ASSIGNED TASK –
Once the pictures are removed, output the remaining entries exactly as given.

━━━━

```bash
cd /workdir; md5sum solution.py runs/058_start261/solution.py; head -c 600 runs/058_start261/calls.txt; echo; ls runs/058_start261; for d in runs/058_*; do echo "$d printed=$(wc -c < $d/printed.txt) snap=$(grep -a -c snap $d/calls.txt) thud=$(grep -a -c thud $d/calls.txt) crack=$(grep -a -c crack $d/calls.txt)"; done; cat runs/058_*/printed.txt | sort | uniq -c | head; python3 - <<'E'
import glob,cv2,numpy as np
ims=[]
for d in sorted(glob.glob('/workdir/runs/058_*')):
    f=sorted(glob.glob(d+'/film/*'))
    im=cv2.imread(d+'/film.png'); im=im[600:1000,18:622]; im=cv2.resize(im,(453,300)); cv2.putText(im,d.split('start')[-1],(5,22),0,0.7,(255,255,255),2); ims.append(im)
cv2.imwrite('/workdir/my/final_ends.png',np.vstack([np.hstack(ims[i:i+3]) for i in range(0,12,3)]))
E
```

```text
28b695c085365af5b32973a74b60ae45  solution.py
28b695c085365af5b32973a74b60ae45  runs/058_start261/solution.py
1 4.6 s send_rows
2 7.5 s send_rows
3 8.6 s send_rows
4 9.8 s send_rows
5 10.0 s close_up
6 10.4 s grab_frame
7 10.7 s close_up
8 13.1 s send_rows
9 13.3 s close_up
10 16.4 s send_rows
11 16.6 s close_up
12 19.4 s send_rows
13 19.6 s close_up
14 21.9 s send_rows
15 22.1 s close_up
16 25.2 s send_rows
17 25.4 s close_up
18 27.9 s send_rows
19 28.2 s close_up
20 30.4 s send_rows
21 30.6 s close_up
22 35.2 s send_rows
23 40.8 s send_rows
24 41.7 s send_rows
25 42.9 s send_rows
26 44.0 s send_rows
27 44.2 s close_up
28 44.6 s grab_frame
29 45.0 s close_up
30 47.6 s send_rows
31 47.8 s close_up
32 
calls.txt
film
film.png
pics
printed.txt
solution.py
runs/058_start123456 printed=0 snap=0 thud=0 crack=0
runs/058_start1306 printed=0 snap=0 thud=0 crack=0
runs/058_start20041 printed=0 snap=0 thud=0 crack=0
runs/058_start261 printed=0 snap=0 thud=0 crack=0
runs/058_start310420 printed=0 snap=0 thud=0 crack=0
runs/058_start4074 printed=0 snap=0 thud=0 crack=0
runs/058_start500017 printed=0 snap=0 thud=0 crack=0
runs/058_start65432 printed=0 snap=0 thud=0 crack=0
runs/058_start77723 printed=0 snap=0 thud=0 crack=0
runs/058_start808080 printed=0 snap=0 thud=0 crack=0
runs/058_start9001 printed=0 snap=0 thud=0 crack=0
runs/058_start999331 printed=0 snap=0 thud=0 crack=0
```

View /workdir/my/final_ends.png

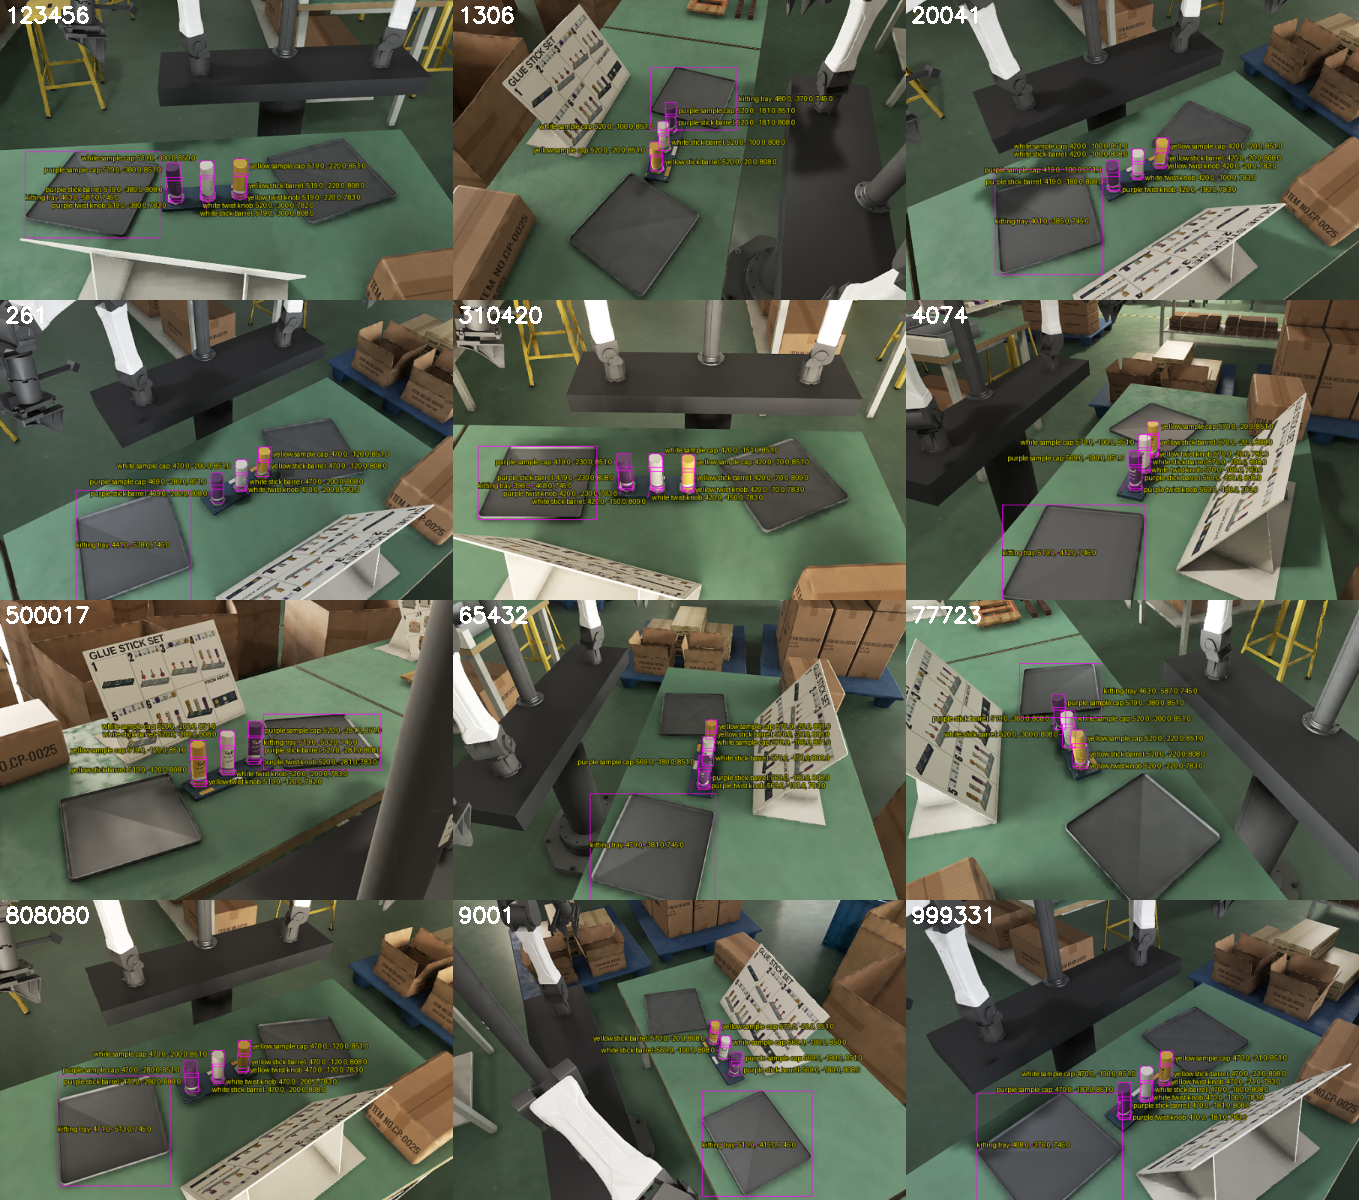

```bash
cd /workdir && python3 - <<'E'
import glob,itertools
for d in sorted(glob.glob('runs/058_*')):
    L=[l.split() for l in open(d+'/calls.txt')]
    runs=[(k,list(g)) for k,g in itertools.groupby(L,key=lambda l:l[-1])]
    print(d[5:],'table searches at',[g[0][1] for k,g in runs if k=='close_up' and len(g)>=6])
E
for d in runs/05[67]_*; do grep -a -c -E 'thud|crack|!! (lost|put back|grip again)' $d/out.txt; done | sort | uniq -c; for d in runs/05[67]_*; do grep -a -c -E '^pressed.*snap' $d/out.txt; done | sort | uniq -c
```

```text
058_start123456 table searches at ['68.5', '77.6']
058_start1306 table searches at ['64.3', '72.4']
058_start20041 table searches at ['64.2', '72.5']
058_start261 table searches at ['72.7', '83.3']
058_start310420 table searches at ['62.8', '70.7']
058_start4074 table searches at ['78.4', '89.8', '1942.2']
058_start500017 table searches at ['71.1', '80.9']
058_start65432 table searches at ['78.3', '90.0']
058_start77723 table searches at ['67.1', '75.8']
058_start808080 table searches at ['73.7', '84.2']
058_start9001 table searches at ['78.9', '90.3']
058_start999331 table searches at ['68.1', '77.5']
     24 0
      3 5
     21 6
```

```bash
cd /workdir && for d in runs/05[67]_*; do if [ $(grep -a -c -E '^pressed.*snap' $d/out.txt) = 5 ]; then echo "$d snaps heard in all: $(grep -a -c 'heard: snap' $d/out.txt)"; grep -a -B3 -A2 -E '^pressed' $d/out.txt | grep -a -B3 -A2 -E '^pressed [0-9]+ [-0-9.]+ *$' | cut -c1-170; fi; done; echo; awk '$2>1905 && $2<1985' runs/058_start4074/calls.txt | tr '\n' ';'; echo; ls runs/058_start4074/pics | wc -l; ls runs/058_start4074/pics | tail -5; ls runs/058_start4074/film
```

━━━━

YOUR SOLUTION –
```bash
cd /workdir; md5sum solution.py runs/058_start261/solution.py; head -c 600 runs/058_start261/calls.txt; echo; ls runs/058_start261; for d in runs/058_*; do echo "$d printed=$(wc -c < $d/printed.txt) snap=$(grep -a -c snap $d/calls.txt) thud=$(grep -a -c thud $d/calls.txt) crack=$(grep -a -c crack $d/calls.txt)"; done; cat runs/058_*/printed.txt | sort | uniq -c | head; python3 - <<'E'
import glob,cv2,numpy as np
ims=[]
for d in sorted(glob.glob('/workdir/runs/058_*')):
    f=sorted(glob.glob(d+'/film/*'))
    im=cv2.imread(d+'/film.png'); im=im[600:1000,18:622]; im=cv2.resize(im,(453,300)); cv2.putText(im,d.split('start')[-1],(5,22),0,0.7,(255,255,255),2); ims.append(im)
cv2.imwrite('/workdir/my/final_ends.png',np.vstack([np.hstack(ims[i:i+3]) for i in range(0,12,3)]))
E
```

```text
28b695c085365af5b32973a74b60ae45  solution.py
28b695c085365af5b32973a74b60ae45  runs/058_start261/solution.py
1 4.6 s send_rows
2 7.5 s send_rows
3 8.6 s send_rows
4 9.8 s send_rows
5 10.0 s close_up
6 10.4 s grab_frame
7 10.7 s close_up
8 13.1 s send_rows
9 13.3 s close_up
10 16.4 s send_rows
11 16.6 s close_up
12 19.4 s send_rows
13 19.6 s close_up
14 21.9 s send_rows
15 22.1 s close_up
16 25.2 s send_rows
17 25.4 s close_up
18 27.9 s send_rows
19 28.2 s close_up
20 30.4 s send_rows
21 30.6 s close_up
22 35.2 s send_rows
23 40.8 s send_rows
24 41.7 s send_rows
25 42.9 s send_rows
26 44.0 s send_rows
27 44.2 s close_up
28 44.6 s grab_frame
29 45.0 s close_up
30 47.6 s send_rows
31 47.8 s close_up
32 
calls.txt
film
film.png
pics
printed.txt
solution.py
runs/058_start123456 printed=0 snap=0 thud=0 crack=0
runs/058_start1306 printed=0 snap=0 thud=0 crack=0
runs/058_start20041 printed=0 snap=0 thud=0 crack=0
runs/058_start261 printed=0 snap=0 thud=0 crack=0
runs/058_start310420 printed=0 snap=0 thud=0 crack=0
runs/058_start4074 printed=0 snap=0 thud=0 crack=0
runs/058_start500017 printed=0 snap=0 thud=0 crack=0
runs/058_start65432 printed=0 snap=0 thud=0 crack=0
runs/058_start77723 printed=0 snap=0 thud=0 crack=0
runs/058_start808080 printed=0 snap=0 thud=0 crack=0
runs/058_start9001 printed=0 snap=0 thud=0 crack=0
runs/058_start999331 printed=0 snap=0 thud=0 crack=0
```

View /workdir/my/final_ends.png


```bash
cd /workdir && python3 - <<'E'
import glob,itertools
for d in sorted(glob.glob('runs/058_*')):
    L=[l.split() for l in open(d+'/calls.txt')]
    runs=[(k,list(g)) for k,g in itertools.groupby(L,key=lambda l:l[-1])]
    print(d[5:],'table searches at',[g[0][1] for k,g in runs if k=='close_up' and len(g)>=6])
E
for d in runs/05[67]_*; do grep -a -c -E 'thud|crack|!! (lost|put back|grip again)' $d/out.txt; done | sort | uniq -c; for d in runs/05[67]_*; do grep -a -c -E '^pressed.*snap' $d/out.txt; done | sort | uniq -c
```

```text
058_start123456 table searches at ['68.5', '77.6']
058_start1306 table searches at ['64.3', '72.4']
058_start20041 table searches at ['64.2', '72.5']
058_start261 table searches at ['72.7', '83.3']
058_start310420 table searches at ['62.8', '70.7']
058_start4074 table searches at ['78.4', '89.8', '1942.2']
058_start500017 table searches at ['71.1', '80.9']
058_start65432 table searches at ['78.3', '90.0']
058_start77723 table searches at ['67.1', '75.8']
058_start808080 table searches at ['73.7', '84.2']
058_start9001 table searches at ['78.9', '90.3']
058_start999331 table searches at ['68.1', '77.5']
     24 0
      3 5
     21 6
```

```bash
cd /workdir && for d in runs/05[67]_*; do if [ $(grep -a -c -E '^pressed.*snap' $d/out.txt) = 5 ]; then echo "$d snaps heard in all: $(grep -a -c 'heard: snap' $d/out.txt)"; grep -a -B3 -A2 -E '^pressed' $d/out.txt | grep -a -B3 -A2 -E '^pressed [0-9]+ [-0-9.]+ *$' | cut -c1-170; fi; done; echo; awk '$2>1905 && $2<1985' runs/058_start4074/calls.txt | tr '\n' ';'; echo; ls runs/058_start4074/pics | wc -l; ls runs/058_start4074/pics | tail -5; ls runs/058_start4074/film
```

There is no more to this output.